1) You need to learn touch typing, that is, the mad Jedi skill of typing without looking at the keyboard. As you can imagine that’ll double your speed as you aren’t going to waste half your time pausing to verify if you’re typing the right thing. How, you ask? I’ll get to that in a minute.

2) Proper technique is gold. I know people who type fast without the right technique, but I believe that’ll stifle you in the long run.

(On the bright side, I started off as useless as you. And no I was not born with the ability to touch type. There, that should have heartened you considerably.)

I’ll get to the technique part in a bit, but you guys are really asking the wrong questions here. Yes, all you need to do to become a fast typist is technique and practice, but the important question is: how do you actually practise? Practising typing by typing out a list of words twenty times a day is mind numbingly boring, and while it might work, you’re likely to die at 30, you’ll be so scarred by that experience. So how do you do it then? Gamify, of course.

Make learning to type a game: something that’s fun and challenging at the same time. That’s what I did, back during my PS-I (a sort of introduction to an internship I had back in college, after my second year of engineering). I used to think I was a pretty fast typist. I was a regular on DC++ trivia back, and I can safely say that that helped me a lot in improving my touch typing. See, here’s how trivia worked: there would be randomly selected questions coming up every 30 seconds or so, and there would be a bunch of people online at the same time trying to get in the answer first. It was all about speed, especially because questions repeated, and also because some questions were ridiculously easy (20+33=?).

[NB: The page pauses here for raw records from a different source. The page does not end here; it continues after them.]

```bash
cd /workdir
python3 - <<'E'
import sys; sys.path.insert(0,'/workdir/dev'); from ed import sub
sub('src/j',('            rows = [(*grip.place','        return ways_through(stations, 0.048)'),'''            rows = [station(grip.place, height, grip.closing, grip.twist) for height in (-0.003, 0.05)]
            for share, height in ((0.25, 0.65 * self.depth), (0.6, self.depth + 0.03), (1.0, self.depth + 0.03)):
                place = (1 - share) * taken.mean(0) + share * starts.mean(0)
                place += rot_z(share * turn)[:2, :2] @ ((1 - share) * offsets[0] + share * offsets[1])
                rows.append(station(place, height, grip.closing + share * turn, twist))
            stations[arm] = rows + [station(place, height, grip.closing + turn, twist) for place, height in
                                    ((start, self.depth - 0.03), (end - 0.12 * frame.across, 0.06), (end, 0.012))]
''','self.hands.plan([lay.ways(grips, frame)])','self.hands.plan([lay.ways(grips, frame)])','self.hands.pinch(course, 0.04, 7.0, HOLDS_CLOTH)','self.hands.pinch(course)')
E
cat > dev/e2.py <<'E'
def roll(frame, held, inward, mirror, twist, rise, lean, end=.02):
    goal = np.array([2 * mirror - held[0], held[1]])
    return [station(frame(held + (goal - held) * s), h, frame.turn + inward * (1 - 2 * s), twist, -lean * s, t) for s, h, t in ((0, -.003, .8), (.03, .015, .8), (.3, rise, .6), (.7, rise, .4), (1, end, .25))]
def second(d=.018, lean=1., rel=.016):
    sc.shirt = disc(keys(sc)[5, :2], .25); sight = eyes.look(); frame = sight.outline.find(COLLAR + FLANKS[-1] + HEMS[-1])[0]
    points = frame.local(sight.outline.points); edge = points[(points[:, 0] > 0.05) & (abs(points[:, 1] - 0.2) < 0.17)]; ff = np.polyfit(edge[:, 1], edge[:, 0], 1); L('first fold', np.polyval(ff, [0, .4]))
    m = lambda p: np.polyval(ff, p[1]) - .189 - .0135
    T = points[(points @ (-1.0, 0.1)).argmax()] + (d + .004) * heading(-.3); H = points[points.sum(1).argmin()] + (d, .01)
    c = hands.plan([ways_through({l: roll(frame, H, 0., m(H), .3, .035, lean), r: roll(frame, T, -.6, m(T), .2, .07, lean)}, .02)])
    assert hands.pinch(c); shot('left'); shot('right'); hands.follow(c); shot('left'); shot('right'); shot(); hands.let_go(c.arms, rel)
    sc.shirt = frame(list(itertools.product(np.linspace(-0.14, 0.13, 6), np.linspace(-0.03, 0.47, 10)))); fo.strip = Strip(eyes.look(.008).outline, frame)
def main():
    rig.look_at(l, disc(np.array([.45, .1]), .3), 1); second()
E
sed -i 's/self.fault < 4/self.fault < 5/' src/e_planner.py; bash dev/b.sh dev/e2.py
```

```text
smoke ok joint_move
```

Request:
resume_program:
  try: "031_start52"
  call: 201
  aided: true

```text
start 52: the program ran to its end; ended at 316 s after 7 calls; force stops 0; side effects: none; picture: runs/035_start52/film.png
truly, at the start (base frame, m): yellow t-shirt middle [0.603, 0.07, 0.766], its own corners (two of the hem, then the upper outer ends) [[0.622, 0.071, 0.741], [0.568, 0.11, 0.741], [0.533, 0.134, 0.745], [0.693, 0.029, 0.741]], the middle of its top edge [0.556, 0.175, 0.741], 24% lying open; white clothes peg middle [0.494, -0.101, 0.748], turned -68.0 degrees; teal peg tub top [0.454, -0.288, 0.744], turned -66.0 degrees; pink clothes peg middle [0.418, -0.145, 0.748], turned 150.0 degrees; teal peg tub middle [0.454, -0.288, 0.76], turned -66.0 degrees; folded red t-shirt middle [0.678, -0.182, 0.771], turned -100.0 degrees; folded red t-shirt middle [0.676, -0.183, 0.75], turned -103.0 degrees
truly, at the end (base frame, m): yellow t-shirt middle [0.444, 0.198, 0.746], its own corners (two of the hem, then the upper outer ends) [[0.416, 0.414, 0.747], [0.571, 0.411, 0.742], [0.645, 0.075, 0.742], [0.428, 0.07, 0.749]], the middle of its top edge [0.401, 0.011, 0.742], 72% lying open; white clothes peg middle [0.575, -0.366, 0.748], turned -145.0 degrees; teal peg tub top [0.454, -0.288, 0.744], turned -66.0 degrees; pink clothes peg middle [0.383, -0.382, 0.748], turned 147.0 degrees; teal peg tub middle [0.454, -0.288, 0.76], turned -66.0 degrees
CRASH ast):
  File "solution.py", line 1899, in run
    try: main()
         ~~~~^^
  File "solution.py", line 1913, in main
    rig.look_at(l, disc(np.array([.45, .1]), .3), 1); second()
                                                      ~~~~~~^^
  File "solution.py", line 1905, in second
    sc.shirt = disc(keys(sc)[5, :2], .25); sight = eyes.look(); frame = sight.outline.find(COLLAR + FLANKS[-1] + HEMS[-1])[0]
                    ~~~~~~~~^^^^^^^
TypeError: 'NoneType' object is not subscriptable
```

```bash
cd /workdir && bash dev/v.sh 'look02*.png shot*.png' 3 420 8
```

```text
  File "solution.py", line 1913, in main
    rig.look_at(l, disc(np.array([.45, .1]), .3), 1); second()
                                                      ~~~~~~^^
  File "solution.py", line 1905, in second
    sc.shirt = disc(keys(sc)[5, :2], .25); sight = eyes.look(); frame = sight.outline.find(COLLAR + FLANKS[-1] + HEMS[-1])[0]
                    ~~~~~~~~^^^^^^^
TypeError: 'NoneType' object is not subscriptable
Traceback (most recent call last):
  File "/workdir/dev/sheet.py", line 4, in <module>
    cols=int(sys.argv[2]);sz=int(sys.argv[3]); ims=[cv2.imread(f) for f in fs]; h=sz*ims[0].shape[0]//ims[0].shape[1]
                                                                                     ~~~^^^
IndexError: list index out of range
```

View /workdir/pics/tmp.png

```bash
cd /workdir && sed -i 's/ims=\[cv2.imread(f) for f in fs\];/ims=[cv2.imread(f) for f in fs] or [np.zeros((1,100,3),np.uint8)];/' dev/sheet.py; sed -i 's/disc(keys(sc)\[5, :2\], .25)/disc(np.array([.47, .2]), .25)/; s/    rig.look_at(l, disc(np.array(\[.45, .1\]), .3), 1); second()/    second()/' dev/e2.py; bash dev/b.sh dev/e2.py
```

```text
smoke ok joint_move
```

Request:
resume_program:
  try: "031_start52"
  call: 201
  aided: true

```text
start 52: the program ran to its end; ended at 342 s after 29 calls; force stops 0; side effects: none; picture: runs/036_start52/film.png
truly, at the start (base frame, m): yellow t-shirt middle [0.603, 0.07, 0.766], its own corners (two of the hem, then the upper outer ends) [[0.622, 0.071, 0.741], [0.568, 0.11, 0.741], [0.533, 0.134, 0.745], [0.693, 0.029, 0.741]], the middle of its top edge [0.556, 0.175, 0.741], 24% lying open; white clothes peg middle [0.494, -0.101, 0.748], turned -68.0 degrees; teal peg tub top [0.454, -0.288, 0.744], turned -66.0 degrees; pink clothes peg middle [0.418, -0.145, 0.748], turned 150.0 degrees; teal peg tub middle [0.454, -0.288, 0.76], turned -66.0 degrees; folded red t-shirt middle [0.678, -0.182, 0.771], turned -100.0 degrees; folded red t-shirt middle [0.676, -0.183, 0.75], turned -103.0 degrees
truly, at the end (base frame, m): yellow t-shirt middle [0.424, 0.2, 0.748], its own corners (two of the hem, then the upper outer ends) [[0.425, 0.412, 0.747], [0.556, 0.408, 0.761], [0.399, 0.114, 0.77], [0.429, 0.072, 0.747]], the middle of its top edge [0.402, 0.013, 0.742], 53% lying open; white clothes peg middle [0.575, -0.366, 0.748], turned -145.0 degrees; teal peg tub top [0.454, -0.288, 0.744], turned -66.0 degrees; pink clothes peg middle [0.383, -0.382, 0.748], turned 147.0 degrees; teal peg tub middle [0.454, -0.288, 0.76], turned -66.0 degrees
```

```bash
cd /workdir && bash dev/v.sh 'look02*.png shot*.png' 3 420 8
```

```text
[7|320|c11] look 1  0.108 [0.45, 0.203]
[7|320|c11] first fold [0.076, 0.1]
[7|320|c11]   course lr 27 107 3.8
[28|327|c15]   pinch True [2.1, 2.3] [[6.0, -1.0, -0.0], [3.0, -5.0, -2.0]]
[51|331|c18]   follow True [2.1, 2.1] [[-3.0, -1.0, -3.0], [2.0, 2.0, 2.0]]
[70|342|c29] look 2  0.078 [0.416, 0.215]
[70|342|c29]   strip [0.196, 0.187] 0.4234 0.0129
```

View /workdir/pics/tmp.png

In such an environment, touch typing was the only option. Looking at the keyboard while typing out an answer, pausing for half a second to check what was on screen before submitting it, simply did not work. Gamifying your typing experience forces you to touch type, apart from the fact that it’s actually fun. I don’t know how well DC++ trivia is doing these days, but if a lot of people are on it, join the club. It’s fun even without the whole typing angle.

Speedtest for the solo gamer
What I did during my PS-I was hit this site. Why didn’t I stick to trivia once I’d realized it was doing wonders for my typing speed? Firstly, I was far, far away from BITS Pilani’s LAN, and secondly, I knew, fiercely competitive person that I was, that I would never sacrifice my speed for technique. This site is perfect for the solo gamer: you’re not taking on a hundred other people, the only person who’s challenging you is you, and I loved it.

I don’t know how quickly you’ll tire of this site (I suspect it’ll be a lot quicker than me), but it occupied me for the whole summer. When I started off there, I was doing about 55 Words Per Minute (WPM). While that’s fairly respectable, that’s about a fourth as fast as the fastest typist in the world. Forcing myself to at least try and follow the proper technique (read this for learning about the home row in QWERTY keyboards, and what's a 'proper' technique) dropped my speeds to under 50, but only for some time. By the end of the summer I was easily doing 70 WPM.

Just to cheer you up, here’s what I can do now. That’s more than double what I started off with. (Watch it on mute if you don't like tinny heavy metal. )

This site is the antithesis of speedtest, in many ways. You compete against other people, typos are not forgiven (you cannot proceed unless you correct your errors) and WPM is counted as CPM (Characters Per Minute) divided by 5, to account for variations in word lengths. (Speedtest counts words.) However, I recommend that you not visit this site while you’re still honing your touch typing technique, because it’s frustrating. Very, very much so. It is not pleasantly frustrating like how good games should be, but frustrating in a lethargy-inducing way, the way that'll make you swear on your great grand aunt's grave that you'll never ever touch a keyboard again. I'd suggest that you move on to competing on this site only when you’re reasonably comfortable with your technique and are looking to improve your overall speed.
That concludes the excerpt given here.